Gaza’s in the grip of a humanitarian catastrophe. And Israel’s denial of aid and the killing of civilian, including children seeking access to water and food, cannot be defended nor can it be ignored. We have called upon Israel to comply immediately with its obligations under international law.

We have also unequivocally condemned Hamas and said it can play no role whatsoever in the future state of Palestine and hostages must be released immediately. I make three points about recognition.

The first is that my government is committed to a two-state solution. Israel and Palestine. That has been a bipartisan position for a long period of time. Australia played a role in the creation of the state of Israel in 1948 and it’s something we should be proud of.

But what was envisaged was two states, not one.

The second point I’d make is that the foreign minister announced last year na recognition of a Palestinian state by Australia might occur before the finalisation of a peace process. The third point is that the timing of a decision to recognise the state of Palestine will be determined by whether that decision advances the realisation of that objective. It must be more than a gesture. It must be something that’s a part of a moving forward. Australia will make that decision as a sovereign state. We obviously are in discussions with other countries as well going forward. We do that because the reason why a two-state solution remains the goal of the international community is because a just and lasting peace depends upon it.

Prime Minister John Howard said that in 2006. That there can be no solution to the Middle East without solving the Palestinian question, and that means not just Israel’s right to live in peace and security and to defend itself. It also means that the realisation of the legitimate aspiration of the Palestinian people to live in their own state, with peace and security and the prospect of prosperity, as well.

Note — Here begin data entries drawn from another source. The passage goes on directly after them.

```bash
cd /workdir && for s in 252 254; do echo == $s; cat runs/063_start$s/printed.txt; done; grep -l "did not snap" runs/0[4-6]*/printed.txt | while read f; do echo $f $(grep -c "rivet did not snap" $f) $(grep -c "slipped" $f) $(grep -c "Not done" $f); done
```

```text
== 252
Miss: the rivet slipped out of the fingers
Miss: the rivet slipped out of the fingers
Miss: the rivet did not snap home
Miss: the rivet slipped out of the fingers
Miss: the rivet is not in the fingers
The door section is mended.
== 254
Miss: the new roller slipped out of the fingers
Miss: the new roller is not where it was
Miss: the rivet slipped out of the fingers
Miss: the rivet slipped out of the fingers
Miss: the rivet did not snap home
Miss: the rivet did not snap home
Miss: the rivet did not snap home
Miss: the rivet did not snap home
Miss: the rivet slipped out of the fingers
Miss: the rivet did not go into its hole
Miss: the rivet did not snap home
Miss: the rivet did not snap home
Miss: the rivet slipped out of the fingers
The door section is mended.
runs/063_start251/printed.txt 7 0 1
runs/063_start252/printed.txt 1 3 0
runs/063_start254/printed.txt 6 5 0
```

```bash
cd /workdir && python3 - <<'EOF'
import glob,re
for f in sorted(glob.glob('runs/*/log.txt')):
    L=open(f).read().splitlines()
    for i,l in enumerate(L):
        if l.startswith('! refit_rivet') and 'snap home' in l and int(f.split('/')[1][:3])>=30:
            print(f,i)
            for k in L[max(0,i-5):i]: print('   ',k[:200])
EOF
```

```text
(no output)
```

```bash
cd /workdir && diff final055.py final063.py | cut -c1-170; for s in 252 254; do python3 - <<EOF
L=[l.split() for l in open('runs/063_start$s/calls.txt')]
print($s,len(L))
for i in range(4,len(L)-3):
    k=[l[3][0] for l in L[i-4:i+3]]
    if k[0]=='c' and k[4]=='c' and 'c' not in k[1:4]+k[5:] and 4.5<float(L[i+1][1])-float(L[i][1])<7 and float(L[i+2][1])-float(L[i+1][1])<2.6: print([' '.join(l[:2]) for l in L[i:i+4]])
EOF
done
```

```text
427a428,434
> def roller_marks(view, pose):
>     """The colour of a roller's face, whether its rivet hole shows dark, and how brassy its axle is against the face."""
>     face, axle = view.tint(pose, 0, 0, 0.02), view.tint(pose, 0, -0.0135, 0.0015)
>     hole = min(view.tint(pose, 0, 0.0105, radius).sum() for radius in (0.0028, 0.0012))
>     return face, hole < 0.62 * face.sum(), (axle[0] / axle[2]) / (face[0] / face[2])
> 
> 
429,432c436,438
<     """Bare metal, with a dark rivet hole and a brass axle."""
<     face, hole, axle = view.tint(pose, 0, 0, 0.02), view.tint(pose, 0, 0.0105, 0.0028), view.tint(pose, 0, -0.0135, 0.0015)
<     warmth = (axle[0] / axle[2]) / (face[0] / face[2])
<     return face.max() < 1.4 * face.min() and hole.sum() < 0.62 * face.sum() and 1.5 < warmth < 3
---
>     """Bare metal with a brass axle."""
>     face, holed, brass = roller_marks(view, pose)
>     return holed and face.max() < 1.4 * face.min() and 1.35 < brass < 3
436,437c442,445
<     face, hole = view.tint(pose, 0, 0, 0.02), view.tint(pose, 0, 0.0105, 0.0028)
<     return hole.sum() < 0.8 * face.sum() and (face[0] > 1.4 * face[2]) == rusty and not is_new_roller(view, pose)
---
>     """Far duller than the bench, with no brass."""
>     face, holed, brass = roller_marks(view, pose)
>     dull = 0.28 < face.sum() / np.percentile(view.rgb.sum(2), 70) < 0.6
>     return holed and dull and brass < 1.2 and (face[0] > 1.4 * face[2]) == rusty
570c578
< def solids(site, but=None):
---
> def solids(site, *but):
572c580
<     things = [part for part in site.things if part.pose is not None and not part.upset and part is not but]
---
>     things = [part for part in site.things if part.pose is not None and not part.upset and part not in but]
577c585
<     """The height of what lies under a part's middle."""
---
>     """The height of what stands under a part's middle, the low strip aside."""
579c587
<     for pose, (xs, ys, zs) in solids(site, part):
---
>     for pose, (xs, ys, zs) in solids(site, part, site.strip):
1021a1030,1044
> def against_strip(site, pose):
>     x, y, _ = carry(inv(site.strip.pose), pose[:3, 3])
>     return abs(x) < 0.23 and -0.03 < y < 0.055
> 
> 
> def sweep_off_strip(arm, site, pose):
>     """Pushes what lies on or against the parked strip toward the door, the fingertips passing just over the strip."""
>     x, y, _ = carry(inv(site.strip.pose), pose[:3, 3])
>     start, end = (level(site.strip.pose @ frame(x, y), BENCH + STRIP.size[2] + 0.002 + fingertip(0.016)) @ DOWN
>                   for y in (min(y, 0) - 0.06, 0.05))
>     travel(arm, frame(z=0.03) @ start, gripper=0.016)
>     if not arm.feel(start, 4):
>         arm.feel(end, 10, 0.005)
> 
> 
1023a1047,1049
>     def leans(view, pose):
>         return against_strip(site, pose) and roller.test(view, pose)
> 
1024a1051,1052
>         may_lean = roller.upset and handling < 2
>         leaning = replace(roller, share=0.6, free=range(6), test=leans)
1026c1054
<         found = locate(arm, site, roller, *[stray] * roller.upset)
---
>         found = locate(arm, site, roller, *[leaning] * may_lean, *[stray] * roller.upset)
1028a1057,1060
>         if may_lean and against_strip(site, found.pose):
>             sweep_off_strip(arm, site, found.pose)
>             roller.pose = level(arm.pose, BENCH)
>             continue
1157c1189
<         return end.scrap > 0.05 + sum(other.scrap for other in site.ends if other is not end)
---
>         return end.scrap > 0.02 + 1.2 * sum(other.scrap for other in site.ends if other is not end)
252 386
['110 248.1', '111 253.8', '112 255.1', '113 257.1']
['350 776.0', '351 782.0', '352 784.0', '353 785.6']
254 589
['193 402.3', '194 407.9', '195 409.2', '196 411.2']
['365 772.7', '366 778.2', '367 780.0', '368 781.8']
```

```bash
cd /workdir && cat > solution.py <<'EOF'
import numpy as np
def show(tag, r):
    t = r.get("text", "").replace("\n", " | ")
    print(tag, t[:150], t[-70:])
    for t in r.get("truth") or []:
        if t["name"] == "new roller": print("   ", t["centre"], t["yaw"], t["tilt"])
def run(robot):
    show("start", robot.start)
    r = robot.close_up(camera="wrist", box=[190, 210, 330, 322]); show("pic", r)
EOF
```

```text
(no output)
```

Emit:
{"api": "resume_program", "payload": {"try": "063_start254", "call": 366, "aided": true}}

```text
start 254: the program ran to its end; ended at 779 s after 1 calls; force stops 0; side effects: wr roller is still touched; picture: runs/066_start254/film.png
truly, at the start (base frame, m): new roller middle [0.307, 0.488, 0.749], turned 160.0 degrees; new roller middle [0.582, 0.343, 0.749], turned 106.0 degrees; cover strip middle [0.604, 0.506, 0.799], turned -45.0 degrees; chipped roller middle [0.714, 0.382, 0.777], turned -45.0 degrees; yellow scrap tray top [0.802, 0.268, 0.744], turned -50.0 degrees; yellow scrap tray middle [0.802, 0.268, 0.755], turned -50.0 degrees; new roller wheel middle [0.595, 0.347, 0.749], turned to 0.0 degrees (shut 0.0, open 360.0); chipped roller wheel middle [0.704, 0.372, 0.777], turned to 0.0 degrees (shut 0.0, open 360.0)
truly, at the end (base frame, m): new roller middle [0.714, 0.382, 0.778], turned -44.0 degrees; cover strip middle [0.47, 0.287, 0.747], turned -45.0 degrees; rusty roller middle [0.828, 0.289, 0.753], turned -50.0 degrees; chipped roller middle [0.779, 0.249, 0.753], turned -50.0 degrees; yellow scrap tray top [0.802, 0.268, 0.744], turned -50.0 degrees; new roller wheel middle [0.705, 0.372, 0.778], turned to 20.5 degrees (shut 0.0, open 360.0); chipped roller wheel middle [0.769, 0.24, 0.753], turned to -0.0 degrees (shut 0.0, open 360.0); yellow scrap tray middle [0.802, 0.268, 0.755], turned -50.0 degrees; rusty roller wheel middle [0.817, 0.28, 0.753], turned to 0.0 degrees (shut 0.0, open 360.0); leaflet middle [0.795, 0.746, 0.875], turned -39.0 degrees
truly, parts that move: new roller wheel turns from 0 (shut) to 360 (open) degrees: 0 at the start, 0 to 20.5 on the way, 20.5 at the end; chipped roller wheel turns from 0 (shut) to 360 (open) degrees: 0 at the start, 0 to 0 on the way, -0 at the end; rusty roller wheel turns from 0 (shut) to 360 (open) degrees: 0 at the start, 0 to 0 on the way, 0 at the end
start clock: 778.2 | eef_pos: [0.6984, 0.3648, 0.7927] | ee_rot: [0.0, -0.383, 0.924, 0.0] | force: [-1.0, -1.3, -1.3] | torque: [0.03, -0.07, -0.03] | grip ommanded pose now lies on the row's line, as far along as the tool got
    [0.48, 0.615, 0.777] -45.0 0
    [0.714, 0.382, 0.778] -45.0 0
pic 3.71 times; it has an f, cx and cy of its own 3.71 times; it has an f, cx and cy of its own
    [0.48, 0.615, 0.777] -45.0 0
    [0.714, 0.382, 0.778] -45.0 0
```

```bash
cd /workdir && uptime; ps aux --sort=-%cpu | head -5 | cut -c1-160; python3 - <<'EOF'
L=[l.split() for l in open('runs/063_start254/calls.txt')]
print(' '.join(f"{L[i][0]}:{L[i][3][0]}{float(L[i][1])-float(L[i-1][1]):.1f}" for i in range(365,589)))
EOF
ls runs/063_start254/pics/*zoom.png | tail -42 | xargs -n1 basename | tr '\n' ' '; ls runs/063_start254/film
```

David Littleproud gets a chance to ask a question:

Can the Minister confirm if the Inspector-General of biosecurity’s recommendations that import risk assessments should include the oversight of a scientific advisory panel were implemented in the decision to overturn US beef import bans? If not, why not?

Julie Collins:

I thank the Leader of The Nationals for that question. As the member opposite knows, this was a risk based assessment done by the department on scientific evidence and the department officials have gone through the process and the report was popped up on the website last week, and as the member would know Australia benefits from a two-way trade system.

Australian beef going to the US is very significant indeed. What I would say to the member opposite is that he should not be undermining Australia’s biosecurity system.

We have not compromised on biosecurity at all in any way, shape or form, and the member opposite would know of course we have had to put around $2 billion additional into biosecurity since we came to office because of the way they left our biosecurity system.

The other thing I would say to the member opposite is, of course, he would be aware that that decision has been coming for some time. He would know all about the process that I have spoken about. He would know about the industry engagement that has occurred throughout this process.

The other thing that he would know is that the US and Australia traceability systems are equivalent and that the decision has been taken based on science around the US system and the Australian traceability system and, of course, all food imported into Australia must be safe and compliant with our food standards. This has been done on a scientific basis. The member opposite would know that the department’s security assessment is done in the usual manner as it is done for every other imports into this country.